Now I'm at the point where I buy 50# sacks of pale 2-row malt, which comes out under $1/lb. It's an extremely versatile malt and it makes up 60-80% of most of my grain bills. Another grain I use a lot of is Crystal/Caramel 40L malt. I'm buying that one in 5# or 10# bags, although I occasionally need something other than 40L for my recipes. I also picked up a 10# of wheat malt since a few of my recipes call for a bit of it to aid head retention.
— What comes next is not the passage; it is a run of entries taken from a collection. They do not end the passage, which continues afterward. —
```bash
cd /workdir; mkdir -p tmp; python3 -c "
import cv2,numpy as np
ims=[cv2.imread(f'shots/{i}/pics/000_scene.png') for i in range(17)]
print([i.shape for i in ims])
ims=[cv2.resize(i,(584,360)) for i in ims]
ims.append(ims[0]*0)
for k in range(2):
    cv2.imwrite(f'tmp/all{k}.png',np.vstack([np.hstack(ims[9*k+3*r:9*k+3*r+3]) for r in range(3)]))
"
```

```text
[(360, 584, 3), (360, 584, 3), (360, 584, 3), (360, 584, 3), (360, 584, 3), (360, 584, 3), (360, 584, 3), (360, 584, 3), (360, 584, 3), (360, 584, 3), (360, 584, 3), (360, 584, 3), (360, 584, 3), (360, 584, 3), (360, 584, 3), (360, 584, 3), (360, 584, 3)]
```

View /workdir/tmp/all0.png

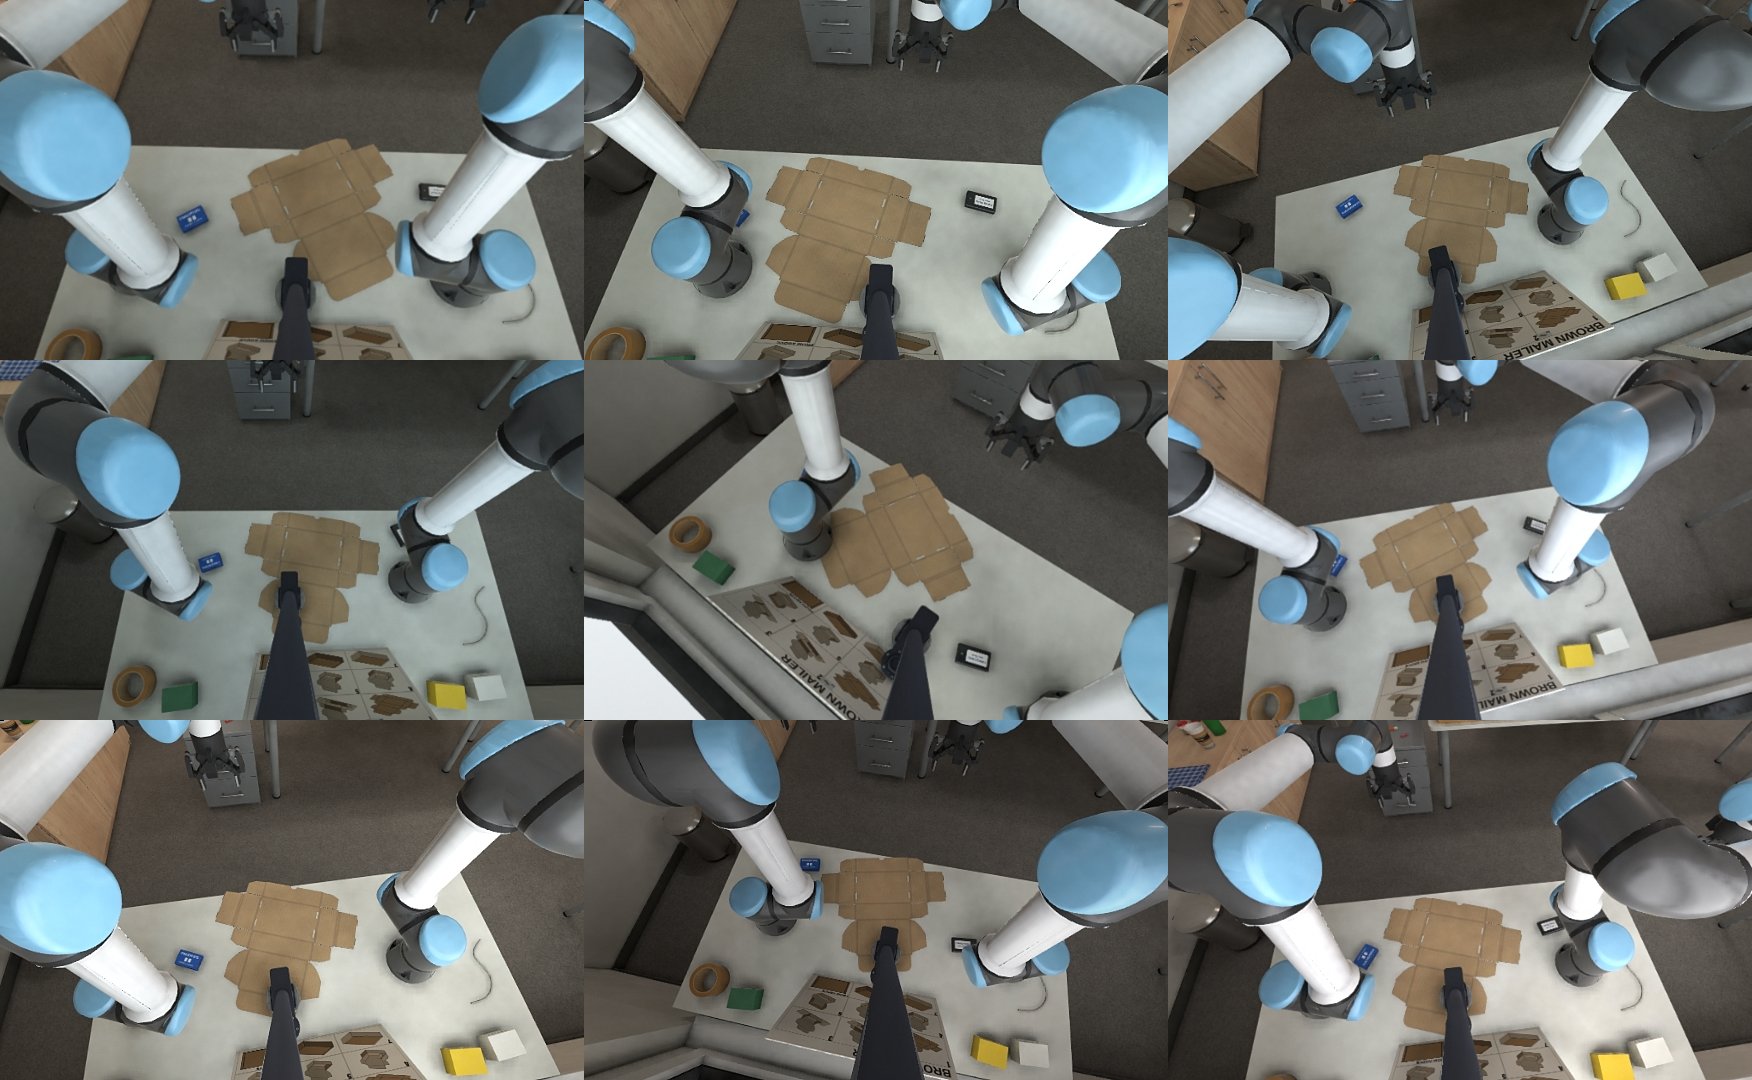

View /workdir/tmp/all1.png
With all those bulk grain purchases and the cost savings associated with them, I'm usually paying just $10-15 for 90% of my malt needs, and just a few bucks per batch for other specialty malts that round out the recipe. I did an IPA a couple weeks ago, and even with all that grain and all those hops, it was still cheaper than the extract hefeweizen recipe ingredients that my friend picked up for his first batch. Pretty impressive if you ask me!

So if you don't mind expanding your brew equipment considerably (mash/lauter/sparge equipment, grain mill, etc.) and expanding your brew day schedule by a few hours (usually takes me 5-6 hours from start to finished and fully cleaned up) all-grain definitely does save you money over the long-term. But of course when you add up the equipment costs associated with it, it will take many batches to reach the break-even point, so don't expect to have a windfall of cash over the first month or two.

IMO, all things considered, it's totally worth it.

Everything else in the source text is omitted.